La presencia de Kim Kardashian en la cordillera chilena no pasó desapercibida. La empresaria e influencer eligió la Laguna del Inca, en Portillo, como escenario para presentar su nueva colección en colaboración con The North Face, un gesto que rápidamente encendió el orgullo nacional entre los usuarios chilenos.

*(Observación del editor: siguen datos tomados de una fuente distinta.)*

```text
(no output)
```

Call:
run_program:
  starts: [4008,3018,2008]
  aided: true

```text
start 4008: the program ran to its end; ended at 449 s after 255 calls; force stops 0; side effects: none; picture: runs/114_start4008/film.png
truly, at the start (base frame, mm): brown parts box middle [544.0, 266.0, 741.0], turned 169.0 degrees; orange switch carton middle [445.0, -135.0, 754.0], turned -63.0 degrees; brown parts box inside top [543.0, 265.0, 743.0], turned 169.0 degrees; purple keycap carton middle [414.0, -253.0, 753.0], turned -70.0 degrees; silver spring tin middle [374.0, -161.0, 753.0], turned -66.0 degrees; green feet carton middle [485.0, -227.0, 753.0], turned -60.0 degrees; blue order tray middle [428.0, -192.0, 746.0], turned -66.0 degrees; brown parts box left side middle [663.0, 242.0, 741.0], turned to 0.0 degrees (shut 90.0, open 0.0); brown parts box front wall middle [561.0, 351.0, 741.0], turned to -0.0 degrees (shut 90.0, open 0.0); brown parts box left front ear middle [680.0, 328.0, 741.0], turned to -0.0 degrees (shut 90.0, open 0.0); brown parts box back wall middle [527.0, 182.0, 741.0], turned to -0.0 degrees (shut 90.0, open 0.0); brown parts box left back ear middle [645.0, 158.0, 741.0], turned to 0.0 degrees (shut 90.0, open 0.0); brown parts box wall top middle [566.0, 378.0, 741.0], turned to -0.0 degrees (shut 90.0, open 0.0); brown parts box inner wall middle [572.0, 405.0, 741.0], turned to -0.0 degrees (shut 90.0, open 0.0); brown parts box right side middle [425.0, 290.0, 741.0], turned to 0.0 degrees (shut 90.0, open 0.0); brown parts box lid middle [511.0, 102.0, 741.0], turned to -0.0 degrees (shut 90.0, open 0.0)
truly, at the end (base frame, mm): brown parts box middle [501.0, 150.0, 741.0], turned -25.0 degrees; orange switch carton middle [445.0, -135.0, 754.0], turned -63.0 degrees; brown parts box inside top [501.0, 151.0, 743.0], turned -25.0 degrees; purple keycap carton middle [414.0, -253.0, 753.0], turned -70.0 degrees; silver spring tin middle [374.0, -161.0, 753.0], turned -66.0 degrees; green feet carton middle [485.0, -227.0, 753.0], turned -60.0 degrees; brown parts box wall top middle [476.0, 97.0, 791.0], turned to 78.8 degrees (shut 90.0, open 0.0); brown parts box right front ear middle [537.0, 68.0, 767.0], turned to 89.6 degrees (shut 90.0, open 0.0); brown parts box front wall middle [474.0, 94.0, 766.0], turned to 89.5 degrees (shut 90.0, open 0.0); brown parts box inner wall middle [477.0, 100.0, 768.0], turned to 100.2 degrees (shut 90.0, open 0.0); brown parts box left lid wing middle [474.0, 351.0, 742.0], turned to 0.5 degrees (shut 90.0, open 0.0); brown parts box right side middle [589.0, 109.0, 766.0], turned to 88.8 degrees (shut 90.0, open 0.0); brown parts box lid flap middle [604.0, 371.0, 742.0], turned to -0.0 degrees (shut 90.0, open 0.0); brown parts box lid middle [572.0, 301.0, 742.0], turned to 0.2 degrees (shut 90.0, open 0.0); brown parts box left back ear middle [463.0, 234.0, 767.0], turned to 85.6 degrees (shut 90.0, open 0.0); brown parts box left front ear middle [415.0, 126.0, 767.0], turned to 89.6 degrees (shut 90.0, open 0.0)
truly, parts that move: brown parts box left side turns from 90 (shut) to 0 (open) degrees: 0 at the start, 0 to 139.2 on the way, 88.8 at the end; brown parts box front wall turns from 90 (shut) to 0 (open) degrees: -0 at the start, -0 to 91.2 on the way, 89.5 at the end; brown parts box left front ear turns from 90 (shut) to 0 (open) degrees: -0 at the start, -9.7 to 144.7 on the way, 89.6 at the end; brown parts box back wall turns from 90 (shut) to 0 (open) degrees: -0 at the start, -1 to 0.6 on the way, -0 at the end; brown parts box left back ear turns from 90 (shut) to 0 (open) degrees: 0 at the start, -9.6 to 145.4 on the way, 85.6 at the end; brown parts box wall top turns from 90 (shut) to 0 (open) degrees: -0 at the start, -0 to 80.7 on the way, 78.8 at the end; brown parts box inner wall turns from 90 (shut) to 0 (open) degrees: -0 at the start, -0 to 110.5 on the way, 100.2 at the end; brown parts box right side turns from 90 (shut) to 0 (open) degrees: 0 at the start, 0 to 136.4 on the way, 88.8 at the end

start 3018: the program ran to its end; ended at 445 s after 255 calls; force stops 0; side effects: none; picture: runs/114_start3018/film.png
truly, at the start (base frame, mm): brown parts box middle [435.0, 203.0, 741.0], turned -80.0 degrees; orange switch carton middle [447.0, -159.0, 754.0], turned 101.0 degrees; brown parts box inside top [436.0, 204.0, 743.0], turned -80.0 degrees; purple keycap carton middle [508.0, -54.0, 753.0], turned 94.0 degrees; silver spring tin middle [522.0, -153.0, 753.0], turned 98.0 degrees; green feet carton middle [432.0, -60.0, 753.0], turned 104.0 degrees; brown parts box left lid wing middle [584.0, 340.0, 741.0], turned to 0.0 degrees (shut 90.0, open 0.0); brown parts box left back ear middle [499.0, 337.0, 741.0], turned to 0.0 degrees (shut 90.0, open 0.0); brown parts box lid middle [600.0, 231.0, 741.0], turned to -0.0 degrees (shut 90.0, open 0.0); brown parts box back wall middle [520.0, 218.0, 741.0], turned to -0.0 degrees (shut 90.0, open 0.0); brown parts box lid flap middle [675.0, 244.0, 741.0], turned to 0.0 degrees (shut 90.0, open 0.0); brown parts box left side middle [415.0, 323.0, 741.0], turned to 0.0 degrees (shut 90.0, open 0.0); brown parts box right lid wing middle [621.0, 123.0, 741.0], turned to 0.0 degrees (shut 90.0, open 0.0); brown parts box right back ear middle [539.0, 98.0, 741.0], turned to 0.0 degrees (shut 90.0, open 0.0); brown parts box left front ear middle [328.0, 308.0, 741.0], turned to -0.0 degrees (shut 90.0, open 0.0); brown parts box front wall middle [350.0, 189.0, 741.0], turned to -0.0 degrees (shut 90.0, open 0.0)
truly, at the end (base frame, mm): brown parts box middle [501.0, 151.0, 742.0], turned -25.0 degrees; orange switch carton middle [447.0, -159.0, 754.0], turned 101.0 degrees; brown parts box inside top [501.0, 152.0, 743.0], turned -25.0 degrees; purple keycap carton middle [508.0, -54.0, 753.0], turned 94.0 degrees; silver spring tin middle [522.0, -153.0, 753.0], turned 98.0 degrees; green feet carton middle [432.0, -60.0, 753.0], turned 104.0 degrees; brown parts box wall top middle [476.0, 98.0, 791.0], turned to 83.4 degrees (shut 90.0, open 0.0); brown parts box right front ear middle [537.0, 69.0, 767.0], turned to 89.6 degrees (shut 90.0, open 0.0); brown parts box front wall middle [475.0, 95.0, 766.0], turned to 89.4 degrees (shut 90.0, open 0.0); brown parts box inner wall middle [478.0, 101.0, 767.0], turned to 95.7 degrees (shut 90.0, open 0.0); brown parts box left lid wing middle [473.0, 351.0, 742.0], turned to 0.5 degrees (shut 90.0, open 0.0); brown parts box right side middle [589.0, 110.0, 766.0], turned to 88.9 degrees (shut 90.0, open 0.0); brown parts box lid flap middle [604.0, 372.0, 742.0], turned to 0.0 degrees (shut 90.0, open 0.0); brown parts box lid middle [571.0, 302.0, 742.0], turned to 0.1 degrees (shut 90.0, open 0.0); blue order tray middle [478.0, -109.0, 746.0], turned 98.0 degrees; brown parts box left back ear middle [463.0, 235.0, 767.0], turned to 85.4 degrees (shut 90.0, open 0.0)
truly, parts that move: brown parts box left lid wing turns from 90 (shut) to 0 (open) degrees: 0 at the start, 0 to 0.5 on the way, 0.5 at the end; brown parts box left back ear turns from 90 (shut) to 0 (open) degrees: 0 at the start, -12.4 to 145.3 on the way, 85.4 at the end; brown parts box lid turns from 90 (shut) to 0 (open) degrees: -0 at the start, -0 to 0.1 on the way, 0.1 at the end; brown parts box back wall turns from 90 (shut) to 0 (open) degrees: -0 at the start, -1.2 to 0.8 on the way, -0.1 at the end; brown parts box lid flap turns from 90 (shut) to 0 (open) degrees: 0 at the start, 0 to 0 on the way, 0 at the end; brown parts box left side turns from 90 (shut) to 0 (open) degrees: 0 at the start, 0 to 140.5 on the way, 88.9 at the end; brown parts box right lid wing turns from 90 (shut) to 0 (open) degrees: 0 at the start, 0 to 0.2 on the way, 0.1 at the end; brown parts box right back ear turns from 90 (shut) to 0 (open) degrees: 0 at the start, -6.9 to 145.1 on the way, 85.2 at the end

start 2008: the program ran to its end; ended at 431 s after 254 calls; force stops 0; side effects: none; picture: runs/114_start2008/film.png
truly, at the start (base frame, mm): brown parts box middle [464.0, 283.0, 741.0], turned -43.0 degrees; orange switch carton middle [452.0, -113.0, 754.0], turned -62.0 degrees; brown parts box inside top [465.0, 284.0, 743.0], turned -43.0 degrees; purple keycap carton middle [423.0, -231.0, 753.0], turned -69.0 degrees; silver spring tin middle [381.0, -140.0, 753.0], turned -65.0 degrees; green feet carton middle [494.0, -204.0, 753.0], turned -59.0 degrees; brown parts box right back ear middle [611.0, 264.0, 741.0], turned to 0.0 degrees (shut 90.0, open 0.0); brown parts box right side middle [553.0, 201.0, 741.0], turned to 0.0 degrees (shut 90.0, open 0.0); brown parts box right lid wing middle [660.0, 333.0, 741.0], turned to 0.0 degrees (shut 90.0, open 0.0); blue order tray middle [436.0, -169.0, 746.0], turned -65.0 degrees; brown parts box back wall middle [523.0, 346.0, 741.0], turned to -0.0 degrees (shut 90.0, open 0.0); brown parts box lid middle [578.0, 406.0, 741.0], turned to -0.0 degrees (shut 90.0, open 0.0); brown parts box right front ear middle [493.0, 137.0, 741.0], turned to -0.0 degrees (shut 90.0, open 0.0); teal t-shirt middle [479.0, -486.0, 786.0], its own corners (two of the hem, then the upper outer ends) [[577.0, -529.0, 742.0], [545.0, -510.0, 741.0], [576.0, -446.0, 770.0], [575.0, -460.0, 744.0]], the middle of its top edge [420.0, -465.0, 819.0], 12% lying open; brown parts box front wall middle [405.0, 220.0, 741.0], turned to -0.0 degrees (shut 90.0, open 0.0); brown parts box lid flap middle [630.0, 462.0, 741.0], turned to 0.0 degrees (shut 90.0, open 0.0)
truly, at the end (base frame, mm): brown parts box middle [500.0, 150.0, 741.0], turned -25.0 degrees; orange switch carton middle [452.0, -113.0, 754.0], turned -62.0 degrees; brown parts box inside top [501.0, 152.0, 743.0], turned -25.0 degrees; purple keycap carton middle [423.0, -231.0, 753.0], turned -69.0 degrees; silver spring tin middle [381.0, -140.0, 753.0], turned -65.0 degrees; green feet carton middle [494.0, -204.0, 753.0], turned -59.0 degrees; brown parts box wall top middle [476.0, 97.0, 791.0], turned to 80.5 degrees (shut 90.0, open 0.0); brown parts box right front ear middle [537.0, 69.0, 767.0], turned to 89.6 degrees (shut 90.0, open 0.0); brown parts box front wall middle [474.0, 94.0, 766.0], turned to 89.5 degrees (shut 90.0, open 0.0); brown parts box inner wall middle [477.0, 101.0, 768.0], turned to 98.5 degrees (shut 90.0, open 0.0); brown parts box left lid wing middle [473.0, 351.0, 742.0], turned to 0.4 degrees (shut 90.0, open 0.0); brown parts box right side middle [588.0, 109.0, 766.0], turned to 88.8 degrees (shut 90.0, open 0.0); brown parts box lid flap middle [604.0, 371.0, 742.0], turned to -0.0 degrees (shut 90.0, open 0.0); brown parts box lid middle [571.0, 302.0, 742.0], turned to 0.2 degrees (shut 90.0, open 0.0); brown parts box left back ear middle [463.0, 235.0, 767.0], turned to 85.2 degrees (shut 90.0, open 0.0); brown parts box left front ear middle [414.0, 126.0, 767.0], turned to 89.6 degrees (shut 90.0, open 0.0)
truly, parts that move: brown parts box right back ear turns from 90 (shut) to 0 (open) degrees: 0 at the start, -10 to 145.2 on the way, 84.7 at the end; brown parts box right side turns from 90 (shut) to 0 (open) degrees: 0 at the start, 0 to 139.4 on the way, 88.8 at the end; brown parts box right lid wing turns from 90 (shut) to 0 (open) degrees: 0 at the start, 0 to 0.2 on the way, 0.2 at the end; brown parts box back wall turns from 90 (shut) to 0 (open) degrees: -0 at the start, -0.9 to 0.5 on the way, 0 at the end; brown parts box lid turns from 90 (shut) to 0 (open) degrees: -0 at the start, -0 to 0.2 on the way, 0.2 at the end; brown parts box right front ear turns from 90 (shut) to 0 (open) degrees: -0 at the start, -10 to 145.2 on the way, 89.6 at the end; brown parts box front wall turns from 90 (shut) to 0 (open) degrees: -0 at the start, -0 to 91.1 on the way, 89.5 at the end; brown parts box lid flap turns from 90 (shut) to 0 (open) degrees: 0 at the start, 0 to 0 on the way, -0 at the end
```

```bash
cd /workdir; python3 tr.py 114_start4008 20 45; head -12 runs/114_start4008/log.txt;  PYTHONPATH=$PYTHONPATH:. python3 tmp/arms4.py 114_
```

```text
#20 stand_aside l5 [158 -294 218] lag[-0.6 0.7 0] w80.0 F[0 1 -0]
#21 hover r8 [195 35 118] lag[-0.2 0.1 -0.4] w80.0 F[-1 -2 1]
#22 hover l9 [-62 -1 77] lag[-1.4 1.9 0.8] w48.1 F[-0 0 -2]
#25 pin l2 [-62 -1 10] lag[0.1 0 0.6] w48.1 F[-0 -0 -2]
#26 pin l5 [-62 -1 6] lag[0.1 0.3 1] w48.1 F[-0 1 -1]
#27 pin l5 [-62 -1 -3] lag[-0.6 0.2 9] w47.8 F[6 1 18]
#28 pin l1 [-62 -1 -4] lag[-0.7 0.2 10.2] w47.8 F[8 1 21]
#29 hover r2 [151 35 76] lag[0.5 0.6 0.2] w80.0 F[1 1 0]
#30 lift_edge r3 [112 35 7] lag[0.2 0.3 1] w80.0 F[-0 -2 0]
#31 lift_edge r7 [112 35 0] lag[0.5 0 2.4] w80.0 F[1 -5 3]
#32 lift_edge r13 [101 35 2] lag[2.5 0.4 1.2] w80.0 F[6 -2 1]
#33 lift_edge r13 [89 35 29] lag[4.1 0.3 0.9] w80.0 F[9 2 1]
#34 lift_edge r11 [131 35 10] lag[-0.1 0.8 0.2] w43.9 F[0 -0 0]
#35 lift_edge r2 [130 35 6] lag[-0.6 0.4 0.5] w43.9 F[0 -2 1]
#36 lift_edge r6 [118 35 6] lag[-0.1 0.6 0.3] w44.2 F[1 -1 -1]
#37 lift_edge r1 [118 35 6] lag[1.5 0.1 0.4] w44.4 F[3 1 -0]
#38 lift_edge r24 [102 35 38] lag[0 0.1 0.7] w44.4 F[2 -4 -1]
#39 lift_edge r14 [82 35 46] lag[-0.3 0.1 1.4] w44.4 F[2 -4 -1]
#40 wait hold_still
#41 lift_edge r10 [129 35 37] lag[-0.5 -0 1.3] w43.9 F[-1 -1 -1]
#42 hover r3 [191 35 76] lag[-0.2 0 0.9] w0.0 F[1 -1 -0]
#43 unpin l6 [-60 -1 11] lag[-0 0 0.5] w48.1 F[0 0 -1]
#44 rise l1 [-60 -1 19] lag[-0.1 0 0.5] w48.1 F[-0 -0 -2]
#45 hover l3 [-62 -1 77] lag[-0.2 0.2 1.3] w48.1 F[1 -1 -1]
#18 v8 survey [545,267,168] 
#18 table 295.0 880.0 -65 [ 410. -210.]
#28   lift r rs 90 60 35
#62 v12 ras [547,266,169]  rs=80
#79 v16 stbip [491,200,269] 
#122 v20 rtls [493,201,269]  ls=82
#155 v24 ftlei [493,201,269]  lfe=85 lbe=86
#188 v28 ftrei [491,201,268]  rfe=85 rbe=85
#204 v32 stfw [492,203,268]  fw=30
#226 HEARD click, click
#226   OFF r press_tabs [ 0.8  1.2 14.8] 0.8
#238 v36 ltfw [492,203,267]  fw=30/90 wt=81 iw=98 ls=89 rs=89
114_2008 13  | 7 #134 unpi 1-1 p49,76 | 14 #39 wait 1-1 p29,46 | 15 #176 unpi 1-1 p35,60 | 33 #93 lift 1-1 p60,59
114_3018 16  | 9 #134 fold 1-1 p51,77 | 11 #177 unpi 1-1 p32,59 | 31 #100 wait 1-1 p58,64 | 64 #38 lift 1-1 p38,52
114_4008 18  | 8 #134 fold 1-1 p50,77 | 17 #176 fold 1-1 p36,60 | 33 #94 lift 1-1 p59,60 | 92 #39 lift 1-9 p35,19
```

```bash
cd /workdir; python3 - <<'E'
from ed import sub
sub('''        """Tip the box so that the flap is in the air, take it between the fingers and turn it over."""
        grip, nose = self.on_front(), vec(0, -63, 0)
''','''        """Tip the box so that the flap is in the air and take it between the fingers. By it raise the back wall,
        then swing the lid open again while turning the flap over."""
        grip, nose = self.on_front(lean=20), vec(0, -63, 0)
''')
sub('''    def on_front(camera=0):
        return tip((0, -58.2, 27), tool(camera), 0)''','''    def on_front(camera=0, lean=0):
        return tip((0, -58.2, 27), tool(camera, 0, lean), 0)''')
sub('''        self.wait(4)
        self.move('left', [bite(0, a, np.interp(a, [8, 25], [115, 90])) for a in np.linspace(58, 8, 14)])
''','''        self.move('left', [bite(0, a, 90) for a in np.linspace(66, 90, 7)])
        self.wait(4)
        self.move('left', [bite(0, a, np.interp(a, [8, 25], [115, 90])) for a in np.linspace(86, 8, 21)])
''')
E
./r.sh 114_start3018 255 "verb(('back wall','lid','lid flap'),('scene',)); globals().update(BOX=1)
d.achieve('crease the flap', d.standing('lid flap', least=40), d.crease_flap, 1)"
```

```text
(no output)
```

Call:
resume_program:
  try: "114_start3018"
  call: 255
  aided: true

La campaña muestra prendas técnicas para nieve, accesorios y la primera línea infantil de Skims junto a The North Face. Las fotografías, difundidas en las cuentas oficiales de Kardashian y su marca, exhiben a modelos posando frente al icónico paisaje cordillerano, lo que permitió a los chilenos reconocer el lugar en segundos.
Las redes sociales reaccionaron de inmediato. Comentarios como “MI PAÍS KIM”, “Viva Chile” y el ya clásico “Somos el mejor país de Chile” inundaron las publicaciones, transformando la campaña en un fenómeno viral que mezcló humor, identidad y orgullo territorial. La elección del paisaje no solo generó conversación, sino que también posicionó a Portillo ante una audiencia global.
Chile en la mira del mundo: Kim Kardashian, tan bella como nuestra cordillera
Aunque Kardashian no explicó públicamente por qué eligió Chile, la conexión histórica entre The North Face y el país ofrece una pista. Su fundador, Douglas Tompkins, dedicó gran parte de su vida a la conservación ambiental en Chile y Argentina, donando extensas áreas para la creación de parques nacionales como Pumalín. Ese legado ambiental refuerza la asociación entre la marca y los paisajes naturales del sur del mundo.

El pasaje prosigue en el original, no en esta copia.